Image doesn’t show correctly in X-Ray visual style

Hi

I inserted an image into my AC drawing. I’m doing a drawing in 3D starting from this image, using solids and regions. When the visual style is set to Realistic I can see the image but when I change to X-Ray all I can see is black and white points instead of the image.

 

See attached file

 

Funny thing is that yesterday it was working perfectly, meaning I could see the image in X-Ray mode, but today it doesn’t work! I don’t understand.

I have already made a new drawing, check with other images formats, and it doesn’t work

 

I'm using AC 2011

Help?

3 REPLIES 3
Message 2 of 4
Alfred.NESWADBA
in reply to: omar.ratp

Hi,

 

>> Funny thing is that yesterday it was working perfectly

So what has changed on your system since yesterday?

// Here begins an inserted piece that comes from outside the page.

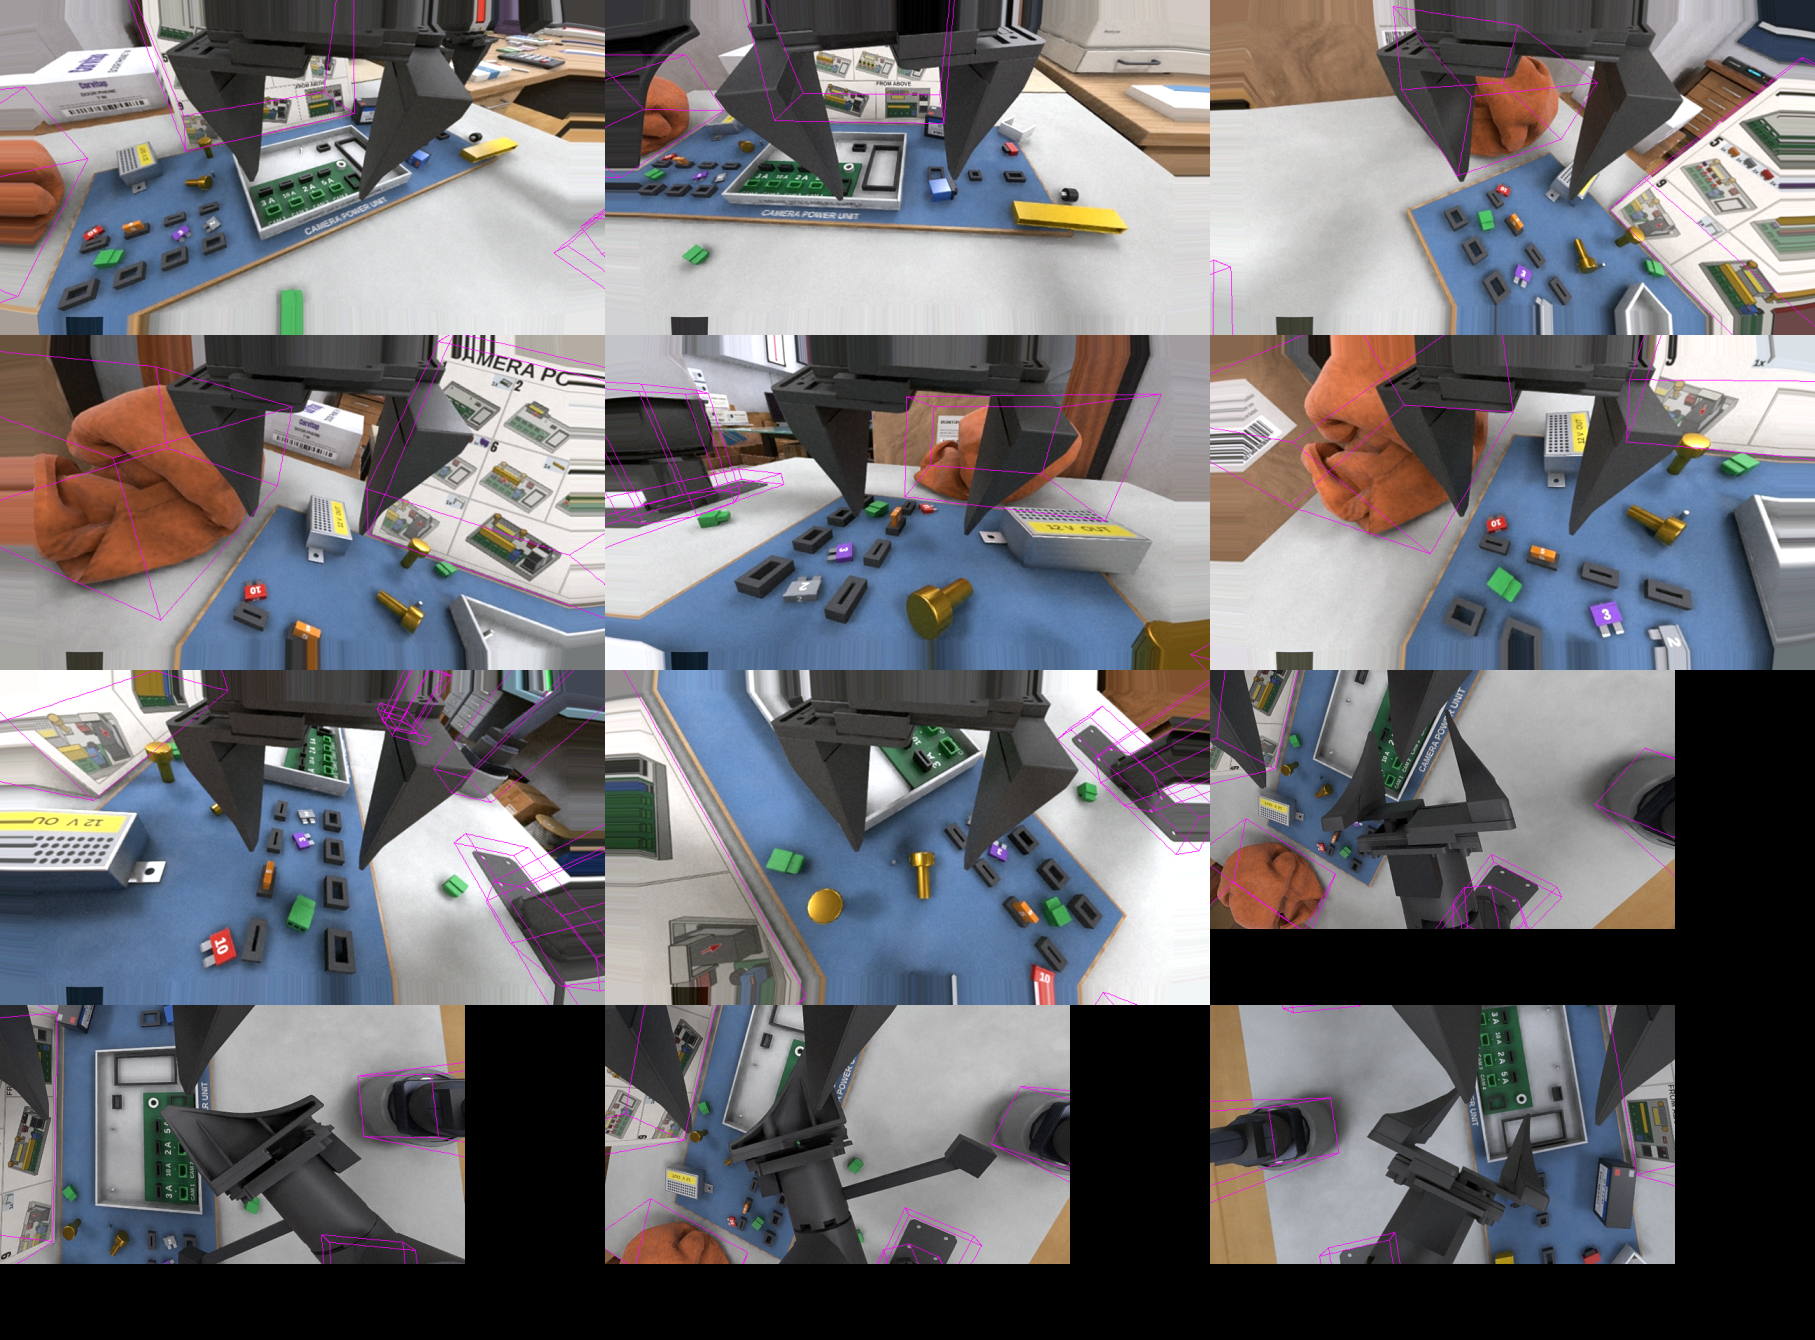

Any updates installed (automatic Windows updating)?

 

And just to make sure: have you tried to restart AutoCAD (if that does not help then restart the whole system)?

Currently I have no AutoCAD 2011, but I have tried it with 2010 and with 2012 and both releases had no problem to display the image in XRay-visualstyle.

 

Can you try that with a new drawing or the same drawing but another image?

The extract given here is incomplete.